Le jeune homme reconnaît les faits. Il dit que ce n’était pas très malin de sa part et qu’il a manqué de discernement…La juge le materne un peu. Son assesseur veut faire son malin, et interroge le jeune homme : « en arrivant vous saviez déjà ce que vous vouliez faire ? Vous aviez déjà le matériel ? Que veut dire ACAB ? ». L’accusé répond : « c’était du matériel d’animation, il est facilement lessivable. Je sais ce que signifie ACAB, tous les flics sont des salauds ». L’autre reprend : » pourquoi vous ne reprenez pas la traduction littérale…euh, enfant naturel ? ».

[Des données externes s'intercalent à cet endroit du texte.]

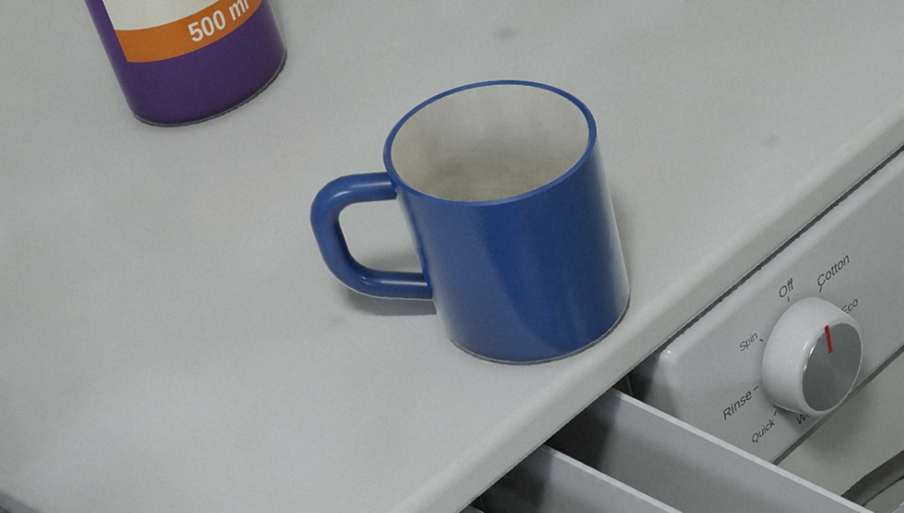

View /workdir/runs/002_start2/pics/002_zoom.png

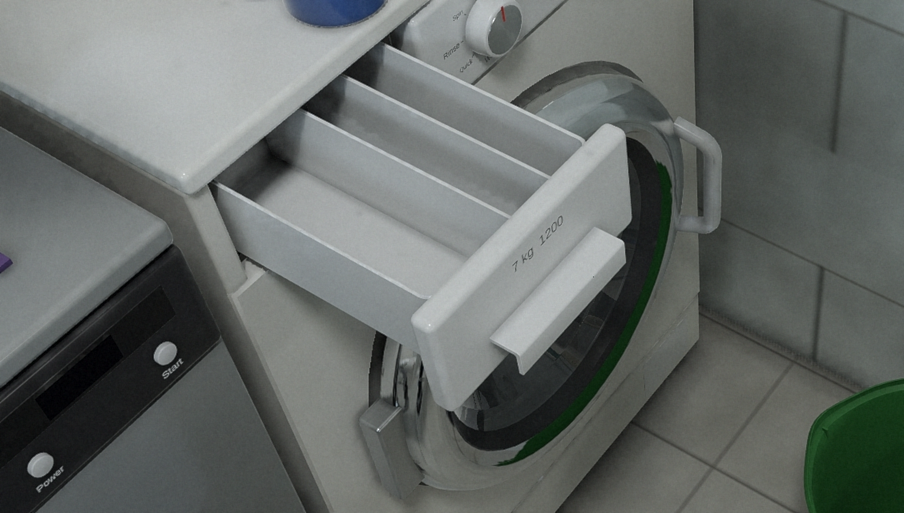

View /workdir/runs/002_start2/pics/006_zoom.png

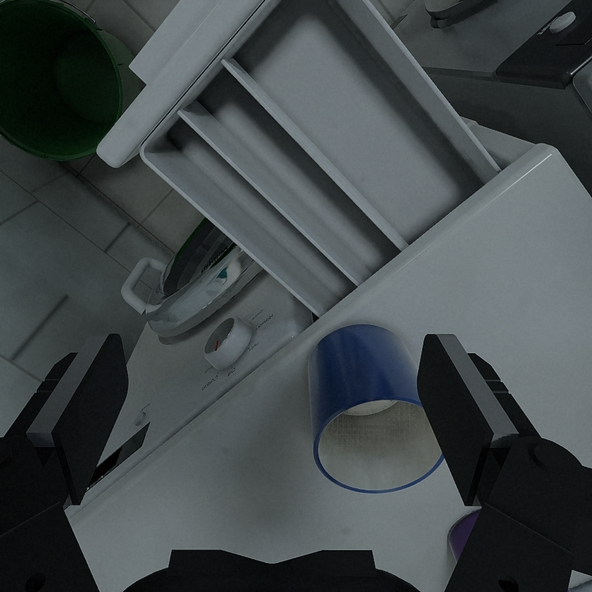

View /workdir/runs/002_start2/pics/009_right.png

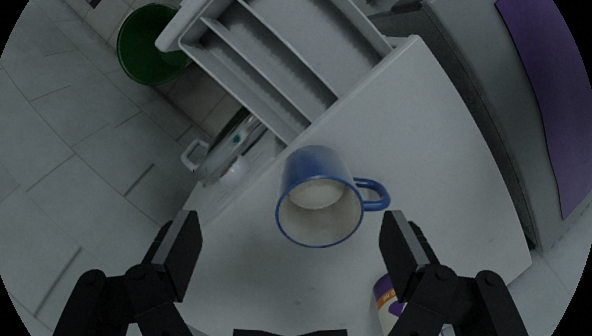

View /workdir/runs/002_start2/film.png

- l’accusé : « je ne pense pas qu’elle soit correcte, c’est une critique du comportement des policiers »
- l’assesseur : « vous considérez que vous avez été mal traité par la police »
- l’autre : « Non ! »

Je vous épargne la suite de la discussion.

Verdict : une pacotille

J’ai assisté à plusieurs procès en peu de temps. Notre syndicat de Bordeaux a déjà supporté un de ses membres devant la juridiction administrative, des copains du DAL de Bordeaux ont été condamnés pour avoir un comportement de « juste ». Tous ces procès ont une constante, la volonté d’humilier le plus faible. Plus encore, au moins sur deux cas le juge de première instance savait que son raisonnement juridique était faux (ou alors, les juges sont encore plus cons qu’une bande de supporters avinés), mais il a toujours condamné le prévenu ou le contrevenant. Probablement, en faisant le pari que la personne concernée ne ferait pas appel, à cause du coût ou du risque.

Aujourd’hui, la justice de classe est toujours une réalité. Notre justice nous la rendrons avec des chaussures.